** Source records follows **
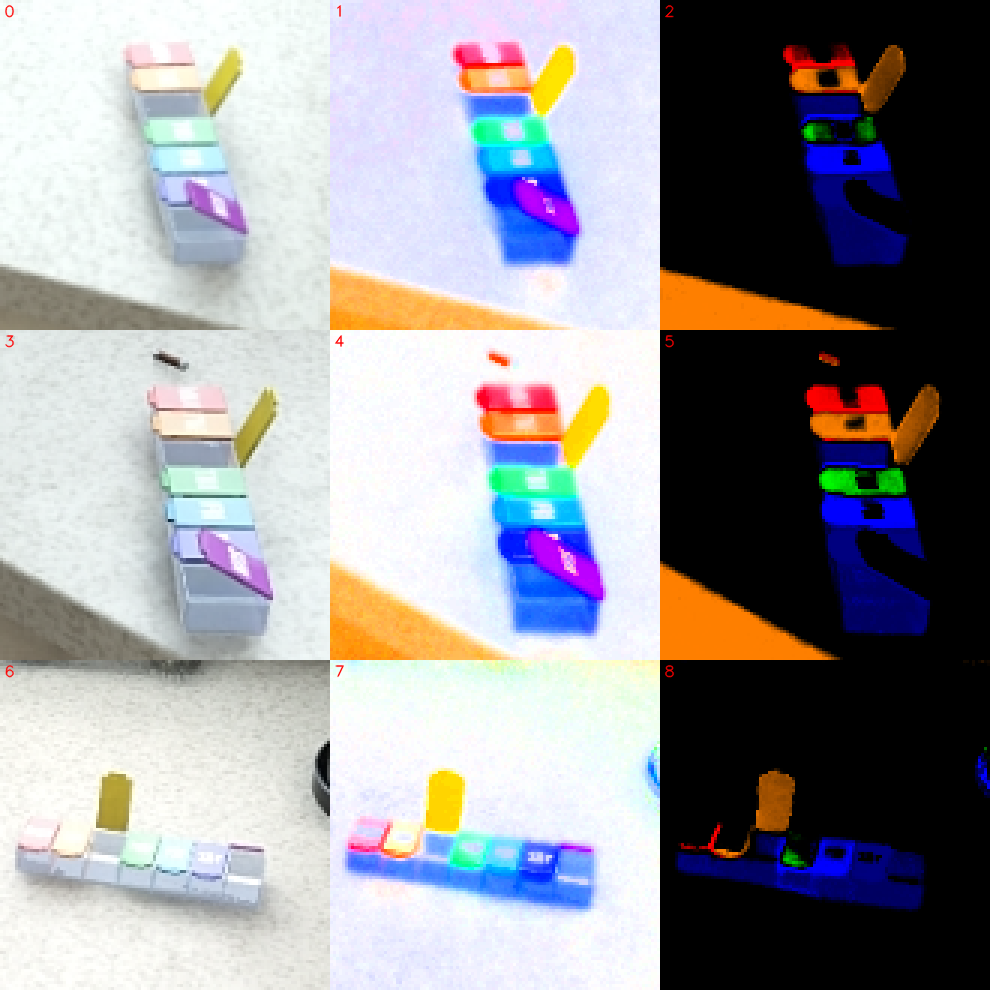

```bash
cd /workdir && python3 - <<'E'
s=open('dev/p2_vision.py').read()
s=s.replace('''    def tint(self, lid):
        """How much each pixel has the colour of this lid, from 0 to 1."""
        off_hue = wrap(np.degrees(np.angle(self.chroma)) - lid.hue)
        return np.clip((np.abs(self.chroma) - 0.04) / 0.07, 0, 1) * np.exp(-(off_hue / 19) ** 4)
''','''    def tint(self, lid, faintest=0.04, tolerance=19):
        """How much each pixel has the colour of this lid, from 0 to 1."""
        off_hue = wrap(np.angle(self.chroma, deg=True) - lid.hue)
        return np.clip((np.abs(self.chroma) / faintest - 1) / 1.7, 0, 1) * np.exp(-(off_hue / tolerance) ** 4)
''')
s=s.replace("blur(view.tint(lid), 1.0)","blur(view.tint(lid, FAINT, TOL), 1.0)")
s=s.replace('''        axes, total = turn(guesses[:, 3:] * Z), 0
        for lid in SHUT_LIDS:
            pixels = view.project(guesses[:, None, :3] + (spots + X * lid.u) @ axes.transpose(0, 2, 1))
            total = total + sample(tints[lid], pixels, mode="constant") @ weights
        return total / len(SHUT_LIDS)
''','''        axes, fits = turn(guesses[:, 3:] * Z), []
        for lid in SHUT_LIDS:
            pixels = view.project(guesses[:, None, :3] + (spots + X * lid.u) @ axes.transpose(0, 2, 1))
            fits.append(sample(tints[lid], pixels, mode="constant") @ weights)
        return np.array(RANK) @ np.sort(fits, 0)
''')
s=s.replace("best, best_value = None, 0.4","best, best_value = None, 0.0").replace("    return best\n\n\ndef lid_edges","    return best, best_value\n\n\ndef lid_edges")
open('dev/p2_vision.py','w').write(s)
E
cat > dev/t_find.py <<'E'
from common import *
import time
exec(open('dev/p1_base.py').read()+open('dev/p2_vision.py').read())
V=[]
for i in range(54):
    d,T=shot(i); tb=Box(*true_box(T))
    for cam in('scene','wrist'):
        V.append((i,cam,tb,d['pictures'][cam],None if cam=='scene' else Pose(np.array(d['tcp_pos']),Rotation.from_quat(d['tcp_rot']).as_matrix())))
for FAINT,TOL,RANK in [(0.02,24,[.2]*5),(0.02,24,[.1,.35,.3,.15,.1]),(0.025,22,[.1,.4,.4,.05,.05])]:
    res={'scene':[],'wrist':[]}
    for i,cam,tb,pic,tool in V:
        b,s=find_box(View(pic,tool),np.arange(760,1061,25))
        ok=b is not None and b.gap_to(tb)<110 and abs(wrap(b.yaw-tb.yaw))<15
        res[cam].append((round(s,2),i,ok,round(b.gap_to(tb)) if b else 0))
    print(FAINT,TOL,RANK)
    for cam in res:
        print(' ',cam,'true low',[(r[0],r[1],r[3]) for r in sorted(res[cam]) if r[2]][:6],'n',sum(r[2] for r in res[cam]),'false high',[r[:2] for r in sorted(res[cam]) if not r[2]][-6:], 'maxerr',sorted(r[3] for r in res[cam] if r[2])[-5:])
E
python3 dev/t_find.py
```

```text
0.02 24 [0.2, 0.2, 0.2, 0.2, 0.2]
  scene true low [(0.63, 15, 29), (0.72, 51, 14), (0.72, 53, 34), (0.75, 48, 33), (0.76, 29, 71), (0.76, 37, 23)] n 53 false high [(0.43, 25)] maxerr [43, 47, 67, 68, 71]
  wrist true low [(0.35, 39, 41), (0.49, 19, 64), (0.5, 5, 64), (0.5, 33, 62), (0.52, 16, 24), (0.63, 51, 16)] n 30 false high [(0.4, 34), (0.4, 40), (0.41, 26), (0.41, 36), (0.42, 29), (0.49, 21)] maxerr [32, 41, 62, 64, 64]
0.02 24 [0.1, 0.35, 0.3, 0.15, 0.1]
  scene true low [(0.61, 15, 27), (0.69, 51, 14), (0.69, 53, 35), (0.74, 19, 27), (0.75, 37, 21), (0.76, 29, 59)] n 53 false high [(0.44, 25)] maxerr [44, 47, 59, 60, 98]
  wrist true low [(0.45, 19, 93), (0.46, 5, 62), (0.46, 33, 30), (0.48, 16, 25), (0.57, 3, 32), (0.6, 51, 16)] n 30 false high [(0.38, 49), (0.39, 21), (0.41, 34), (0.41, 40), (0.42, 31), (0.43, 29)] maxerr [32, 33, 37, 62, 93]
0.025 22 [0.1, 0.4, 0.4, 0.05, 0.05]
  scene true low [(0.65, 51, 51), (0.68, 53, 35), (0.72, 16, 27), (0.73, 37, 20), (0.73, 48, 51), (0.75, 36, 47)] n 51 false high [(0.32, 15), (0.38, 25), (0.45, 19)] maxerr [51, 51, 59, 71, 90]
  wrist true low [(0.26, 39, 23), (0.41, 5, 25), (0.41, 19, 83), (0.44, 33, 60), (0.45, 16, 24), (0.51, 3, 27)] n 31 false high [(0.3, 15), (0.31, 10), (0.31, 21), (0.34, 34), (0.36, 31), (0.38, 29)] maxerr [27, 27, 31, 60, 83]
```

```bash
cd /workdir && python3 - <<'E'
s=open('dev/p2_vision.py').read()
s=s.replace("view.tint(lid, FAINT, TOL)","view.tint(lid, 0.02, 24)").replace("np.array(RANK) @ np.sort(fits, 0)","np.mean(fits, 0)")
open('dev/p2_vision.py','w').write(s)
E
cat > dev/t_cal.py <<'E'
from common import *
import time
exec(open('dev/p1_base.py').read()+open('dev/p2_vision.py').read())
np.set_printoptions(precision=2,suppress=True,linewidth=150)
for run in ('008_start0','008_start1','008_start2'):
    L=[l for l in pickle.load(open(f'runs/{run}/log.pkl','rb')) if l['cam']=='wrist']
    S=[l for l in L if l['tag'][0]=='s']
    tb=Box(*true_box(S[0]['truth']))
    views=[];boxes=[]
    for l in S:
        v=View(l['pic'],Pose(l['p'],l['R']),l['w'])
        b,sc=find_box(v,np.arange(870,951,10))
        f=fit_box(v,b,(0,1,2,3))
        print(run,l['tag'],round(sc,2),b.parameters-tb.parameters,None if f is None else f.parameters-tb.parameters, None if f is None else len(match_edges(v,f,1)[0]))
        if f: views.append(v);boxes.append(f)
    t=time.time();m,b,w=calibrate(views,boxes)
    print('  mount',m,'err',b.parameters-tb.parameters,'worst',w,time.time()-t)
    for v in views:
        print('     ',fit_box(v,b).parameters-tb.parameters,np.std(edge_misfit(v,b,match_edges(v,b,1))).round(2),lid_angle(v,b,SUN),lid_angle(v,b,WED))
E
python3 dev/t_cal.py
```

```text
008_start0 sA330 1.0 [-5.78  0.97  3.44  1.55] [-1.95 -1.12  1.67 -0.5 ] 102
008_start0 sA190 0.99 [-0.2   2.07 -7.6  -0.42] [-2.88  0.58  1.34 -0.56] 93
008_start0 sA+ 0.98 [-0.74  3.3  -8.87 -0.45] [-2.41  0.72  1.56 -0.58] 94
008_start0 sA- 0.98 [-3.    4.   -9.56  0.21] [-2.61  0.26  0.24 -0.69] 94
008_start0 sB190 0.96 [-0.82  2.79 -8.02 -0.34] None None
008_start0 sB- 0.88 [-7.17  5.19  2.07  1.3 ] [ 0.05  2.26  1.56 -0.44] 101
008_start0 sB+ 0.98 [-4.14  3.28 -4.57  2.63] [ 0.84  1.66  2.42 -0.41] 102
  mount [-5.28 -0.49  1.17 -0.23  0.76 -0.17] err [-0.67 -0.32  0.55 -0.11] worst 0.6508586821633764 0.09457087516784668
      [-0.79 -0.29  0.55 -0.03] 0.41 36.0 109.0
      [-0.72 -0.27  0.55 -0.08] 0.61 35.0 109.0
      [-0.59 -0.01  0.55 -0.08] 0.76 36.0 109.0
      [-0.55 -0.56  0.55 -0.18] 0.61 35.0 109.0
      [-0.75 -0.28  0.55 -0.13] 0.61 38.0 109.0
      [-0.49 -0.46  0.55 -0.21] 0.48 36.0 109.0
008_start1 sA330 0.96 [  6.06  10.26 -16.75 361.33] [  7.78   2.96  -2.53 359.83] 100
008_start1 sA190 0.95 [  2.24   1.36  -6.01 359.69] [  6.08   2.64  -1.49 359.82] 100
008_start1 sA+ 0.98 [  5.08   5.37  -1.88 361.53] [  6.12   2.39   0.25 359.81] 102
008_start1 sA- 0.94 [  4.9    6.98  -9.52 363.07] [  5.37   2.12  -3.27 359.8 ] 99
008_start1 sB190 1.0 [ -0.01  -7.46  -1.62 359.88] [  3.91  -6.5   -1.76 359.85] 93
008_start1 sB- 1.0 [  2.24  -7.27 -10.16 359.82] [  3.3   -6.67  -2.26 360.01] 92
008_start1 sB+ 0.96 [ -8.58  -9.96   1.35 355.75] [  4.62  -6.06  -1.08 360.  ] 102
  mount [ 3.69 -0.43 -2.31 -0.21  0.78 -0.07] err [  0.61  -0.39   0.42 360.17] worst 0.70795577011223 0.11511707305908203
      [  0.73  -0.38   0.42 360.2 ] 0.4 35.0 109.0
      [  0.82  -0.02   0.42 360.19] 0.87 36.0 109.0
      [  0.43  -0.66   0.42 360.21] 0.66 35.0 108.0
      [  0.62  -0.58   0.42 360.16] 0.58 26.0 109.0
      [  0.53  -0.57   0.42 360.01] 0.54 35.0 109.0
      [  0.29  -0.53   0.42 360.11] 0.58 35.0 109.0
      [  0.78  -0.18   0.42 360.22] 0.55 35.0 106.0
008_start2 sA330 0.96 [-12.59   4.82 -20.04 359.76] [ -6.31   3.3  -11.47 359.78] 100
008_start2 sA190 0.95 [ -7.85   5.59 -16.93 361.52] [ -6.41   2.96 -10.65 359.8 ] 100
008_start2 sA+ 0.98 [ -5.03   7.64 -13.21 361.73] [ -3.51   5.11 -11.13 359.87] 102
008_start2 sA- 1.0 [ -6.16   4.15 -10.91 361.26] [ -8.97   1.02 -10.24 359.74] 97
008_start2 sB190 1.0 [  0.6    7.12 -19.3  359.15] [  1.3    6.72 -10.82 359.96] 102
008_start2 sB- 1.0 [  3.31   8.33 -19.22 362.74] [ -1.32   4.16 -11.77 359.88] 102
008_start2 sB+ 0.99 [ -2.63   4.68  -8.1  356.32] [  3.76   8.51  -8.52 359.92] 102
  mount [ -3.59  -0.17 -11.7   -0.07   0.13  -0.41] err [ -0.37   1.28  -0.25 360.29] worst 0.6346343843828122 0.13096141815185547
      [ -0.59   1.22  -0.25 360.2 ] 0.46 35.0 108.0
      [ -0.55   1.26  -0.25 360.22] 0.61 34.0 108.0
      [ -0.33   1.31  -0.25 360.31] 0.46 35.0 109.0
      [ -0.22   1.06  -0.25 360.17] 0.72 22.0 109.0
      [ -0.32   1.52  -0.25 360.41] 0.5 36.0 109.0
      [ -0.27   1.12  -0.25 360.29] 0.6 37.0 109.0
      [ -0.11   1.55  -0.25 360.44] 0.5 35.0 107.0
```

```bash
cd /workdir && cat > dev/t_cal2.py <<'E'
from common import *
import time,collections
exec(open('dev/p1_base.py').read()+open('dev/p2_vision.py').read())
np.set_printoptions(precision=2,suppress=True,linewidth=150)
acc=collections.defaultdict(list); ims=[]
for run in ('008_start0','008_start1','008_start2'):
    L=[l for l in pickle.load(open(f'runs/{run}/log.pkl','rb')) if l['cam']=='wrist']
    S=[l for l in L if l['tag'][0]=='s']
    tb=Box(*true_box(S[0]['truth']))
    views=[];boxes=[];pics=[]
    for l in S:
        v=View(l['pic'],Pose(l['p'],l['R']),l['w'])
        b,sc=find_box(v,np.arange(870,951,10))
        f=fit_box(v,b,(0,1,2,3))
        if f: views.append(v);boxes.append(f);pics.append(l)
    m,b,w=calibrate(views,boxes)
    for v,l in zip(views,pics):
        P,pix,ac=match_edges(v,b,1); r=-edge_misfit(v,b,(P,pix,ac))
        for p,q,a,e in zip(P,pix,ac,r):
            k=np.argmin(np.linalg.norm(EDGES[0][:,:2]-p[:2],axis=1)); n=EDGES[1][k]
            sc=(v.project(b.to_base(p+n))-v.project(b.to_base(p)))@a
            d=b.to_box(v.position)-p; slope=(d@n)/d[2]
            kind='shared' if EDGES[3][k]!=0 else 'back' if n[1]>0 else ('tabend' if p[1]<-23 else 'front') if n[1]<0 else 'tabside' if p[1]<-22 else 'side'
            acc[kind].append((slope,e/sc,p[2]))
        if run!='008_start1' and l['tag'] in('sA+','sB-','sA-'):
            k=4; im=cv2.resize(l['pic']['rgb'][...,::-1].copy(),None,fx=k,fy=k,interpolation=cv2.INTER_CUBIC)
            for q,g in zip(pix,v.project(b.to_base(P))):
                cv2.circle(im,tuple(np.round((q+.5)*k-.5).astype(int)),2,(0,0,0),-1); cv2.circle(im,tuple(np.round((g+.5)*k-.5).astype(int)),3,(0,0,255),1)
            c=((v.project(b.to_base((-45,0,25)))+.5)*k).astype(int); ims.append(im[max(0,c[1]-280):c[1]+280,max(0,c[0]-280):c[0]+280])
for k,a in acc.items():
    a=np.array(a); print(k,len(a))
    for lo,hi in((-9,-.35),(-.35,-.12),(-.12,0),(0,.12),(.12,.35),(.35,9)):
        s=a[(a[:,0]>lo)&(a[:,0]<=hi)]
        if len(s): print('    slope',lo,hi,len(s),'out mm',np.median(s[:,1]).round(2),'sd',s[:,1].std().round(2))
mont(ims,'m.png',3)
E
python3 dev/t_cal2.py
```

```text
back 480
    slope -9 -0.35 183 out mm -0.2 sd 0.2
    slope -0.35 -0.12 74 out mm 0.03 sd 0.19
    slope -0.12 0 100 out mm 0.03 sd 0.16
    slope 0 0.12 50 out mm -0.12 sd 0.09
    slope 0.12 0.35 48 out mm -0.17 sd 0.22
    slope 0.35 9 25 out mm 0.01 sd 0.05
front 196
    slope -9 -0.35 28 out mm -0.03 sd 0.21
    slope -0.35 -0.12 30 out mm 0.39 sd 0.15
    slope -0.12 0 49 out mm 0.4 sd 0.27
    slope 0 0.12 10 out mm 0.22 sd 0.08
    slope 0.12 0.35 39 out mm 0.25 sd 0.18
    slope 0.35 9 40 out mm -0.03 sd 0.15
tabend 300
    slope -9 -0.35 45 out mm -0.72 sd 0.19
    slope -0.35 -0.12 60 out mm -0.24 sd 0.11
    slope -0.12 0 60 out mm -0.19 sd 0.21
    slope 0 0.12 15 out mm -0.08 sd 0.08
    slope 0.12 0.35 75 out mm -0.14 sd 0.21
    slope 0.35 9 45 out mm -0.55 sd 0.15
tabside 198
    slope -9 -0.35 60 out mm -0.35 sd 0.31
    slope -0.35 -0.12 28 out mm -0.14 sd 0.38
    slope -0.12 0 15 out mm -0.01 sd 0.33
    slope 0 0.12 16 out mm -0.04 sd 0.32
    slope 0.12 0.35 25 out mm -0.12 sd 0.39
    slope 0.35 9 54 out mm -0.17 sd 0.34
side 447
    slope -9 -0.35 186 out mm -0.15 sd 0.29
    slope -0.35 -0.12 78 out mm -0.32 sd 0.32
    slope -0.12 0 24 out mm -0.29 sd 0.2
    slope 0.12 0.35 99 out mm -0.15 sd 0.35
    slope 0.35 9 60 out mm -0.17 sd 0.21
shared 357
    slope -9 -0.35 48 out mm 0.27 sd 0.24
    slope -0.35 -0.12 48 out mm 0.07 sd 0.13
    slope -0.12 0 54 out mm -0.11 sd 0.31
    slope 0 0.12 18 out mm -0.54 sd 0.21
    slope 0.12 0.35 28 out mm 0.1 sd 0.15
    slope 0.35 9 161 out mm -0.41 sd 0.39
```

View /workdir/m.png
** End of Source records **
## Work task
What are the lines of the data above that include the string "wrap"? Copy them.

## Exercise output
        off_hue = wrap(np.degrees(np.angle(self.chroma)) - lid.hue)
        off_hue = wrap(np.angle(self.chroma, deg=True) - lid.hue)
        ok=b is not None and b.gap_to(tb)<110 and abs(wrap(b.yaw-tb.yaw))<15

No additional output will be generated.